The groups include Greenpeace, Walhi, Friends of the Earth, Change Vietnam, Market Forces, BankTrack, and GreenID.
One month ago, DBS Bank released a new climate policy which completely failed to rule out any of the “Unlucky Seven” coal-fired power stations it plans to finance in Indonesia and Vietnam. The seven proposed plants would generate 1.5 billion tonnes of carbon dioxide over their lifetime, equivalent to 30 years of Singapore’s annual emissions.
“The fact that DBS is preparing to finance a major new polluting coal-fired power plant in Vietnam, the Nghi Son 2 station, just weeks after releasing this policy, shows how ineffectual it is,” said Julien Vincent, executive director of Market Forces.
“DBS seems to think Europeans deserve clean air and power, while people in Vietnam and Indonesia get pollution and outdated fossil fuel technology. These double-standards are an insult to those of us who want the chance to develop cleanly and bypass the dirty energy blunders of the Western world,” Change Vietnam’s executive director Hoang Hong said.
Elsewhere, in November 2017, 23 leading environmental groups worldwide issued a document urging the Export-Import Bank of the US to reject financing for the 1,200MW Long Phu 1 coal plant in Vietnam.
“Long Phu 1 violates a broad set of environmental and social policies,” said the document. “For example, even though Long Phu 1 will produce 6.3 million tonnes of carbon dioxide annually, the project sponsor failed to examine alternatives. Long Phu 1’s project sponsor also fails to adhere to Vietnam’s national climate and energy policy, known as the Green Growth Strategy; provide baseline information; and identify cumulative and associated risks and impacts.”

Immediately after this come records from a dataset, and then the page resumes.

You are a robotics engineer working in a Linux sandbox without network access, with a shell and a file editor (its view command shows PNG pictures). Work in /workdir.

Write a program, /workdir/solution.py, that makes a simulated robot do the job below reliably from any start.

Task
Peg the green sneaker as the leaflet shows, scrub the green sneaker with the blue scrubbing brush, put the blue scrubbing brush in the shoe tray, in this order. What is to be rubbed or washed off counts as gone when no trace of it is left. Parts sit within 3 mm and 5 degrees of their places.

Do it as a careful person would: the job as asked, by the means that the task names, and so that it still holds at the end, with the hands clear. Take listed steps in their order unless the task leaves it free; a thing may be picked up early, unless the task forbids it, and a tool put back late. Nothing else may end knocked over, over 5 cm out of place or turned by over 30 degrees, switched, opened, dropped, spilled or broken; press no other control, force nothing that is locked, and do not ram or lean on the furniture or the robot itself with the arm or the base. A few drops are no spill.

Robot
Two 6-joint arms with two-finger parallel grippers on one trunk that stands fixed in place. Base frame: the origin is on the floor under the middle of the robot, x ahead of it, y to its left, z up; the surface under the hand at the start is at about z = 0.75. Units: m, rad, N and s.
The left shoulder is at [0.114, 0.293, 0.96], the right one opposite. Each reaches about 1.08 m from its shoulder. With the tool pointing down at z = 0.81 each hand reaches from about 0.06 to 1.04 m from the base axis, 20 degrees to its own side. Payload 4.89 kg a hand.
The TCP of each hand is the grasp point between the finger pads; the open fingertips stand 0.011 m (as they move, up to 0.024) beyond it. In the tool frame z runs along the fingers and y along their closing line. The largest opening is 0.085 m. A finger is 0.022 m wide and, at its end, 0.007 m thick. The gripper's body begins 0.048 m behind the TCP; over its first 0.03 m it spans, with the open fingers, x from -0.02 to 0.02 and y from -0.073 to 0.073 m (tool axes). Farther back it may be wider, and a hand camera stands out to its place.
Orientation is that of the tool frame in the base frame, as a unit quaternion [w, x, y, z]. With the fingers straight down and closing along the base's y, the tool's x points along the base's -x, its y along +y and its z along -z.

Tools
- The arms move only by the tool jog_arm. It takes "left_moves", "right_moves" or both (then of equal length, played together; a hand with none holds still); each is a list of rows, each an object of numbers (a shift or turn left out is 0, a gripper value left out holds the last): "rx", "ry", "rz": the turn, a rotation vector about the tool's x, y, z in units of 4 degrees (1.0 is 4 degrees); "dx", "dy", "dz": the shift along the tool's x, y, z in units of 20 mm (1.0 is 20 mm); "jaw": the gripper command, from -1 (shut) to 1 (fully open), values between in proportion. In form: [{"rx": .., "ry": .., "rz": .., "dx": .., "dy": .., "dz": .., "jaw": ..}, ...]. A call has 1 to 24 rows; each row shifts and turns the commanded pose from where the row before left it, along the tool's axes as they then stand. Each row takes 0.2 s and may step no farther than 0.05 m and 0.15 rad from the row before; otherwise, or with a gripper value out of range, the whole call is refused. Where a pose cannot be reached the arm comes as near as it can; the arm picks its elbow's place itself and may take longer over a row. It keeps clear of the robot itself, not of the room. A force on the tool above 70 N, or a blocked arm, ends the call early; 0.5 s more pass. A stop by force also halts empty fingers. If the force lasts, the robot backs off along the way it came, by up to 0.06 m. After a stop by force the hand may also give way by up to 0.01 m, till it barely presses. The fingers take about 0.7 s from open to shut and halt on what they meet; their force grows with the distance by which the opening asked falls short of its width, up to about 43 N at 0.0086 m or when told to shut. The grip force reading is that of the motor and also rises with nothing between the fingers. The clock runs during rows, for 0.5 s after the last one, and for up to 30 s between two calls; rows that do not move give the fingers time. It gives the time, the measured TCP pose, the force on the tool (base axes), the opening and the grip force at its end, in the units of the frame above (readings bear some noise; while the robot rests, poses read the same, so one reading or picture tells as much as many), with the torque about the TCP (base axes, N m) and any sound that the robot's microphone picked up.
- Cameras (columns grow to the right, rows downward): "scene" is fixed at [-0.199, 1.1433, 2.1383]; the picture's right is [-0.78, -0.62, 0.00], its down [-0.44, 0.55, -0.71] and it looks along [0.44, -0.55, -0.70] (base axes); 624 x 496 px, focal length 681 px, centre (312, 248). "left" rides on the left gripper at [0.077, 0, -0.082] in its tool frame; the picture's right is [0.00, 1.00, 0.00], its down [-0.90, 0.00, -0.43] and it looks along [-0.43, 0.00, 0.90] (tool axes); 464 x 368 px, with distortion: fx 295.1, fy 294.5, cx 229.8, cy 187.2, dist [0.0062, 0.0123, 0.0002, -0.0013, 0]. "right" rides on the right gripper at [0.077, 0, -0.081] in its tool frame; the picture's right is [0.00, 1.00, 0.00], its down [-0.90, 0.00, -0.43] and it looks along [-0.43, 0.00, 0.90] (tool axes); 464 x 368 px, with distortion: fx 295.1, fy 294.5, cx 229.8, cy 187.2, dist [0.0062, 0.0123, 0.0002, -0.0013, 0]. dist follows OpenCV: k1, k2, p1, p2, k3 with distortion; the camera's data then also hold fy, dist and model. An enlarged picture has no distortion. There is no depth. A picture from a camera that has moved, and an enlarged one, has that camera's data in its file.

The US-based Natural Resources Defence Council released a report in December 2017, stating that G20 nations may provide Vietnam with loans worth $3.9 billion for its 12 coal power gigawatts, of which $2.5 billion may come from Japan.
However, Nguyen Van Bao, from Ha Khanh in Quang Ninh province does not understand too much about such financing. “But we think before doing anything. They [financiers] must think of the community’s interests, not damaging the environment as they are doing now. What we need the most now is a clean river, not a dirty river as it is now,” he said.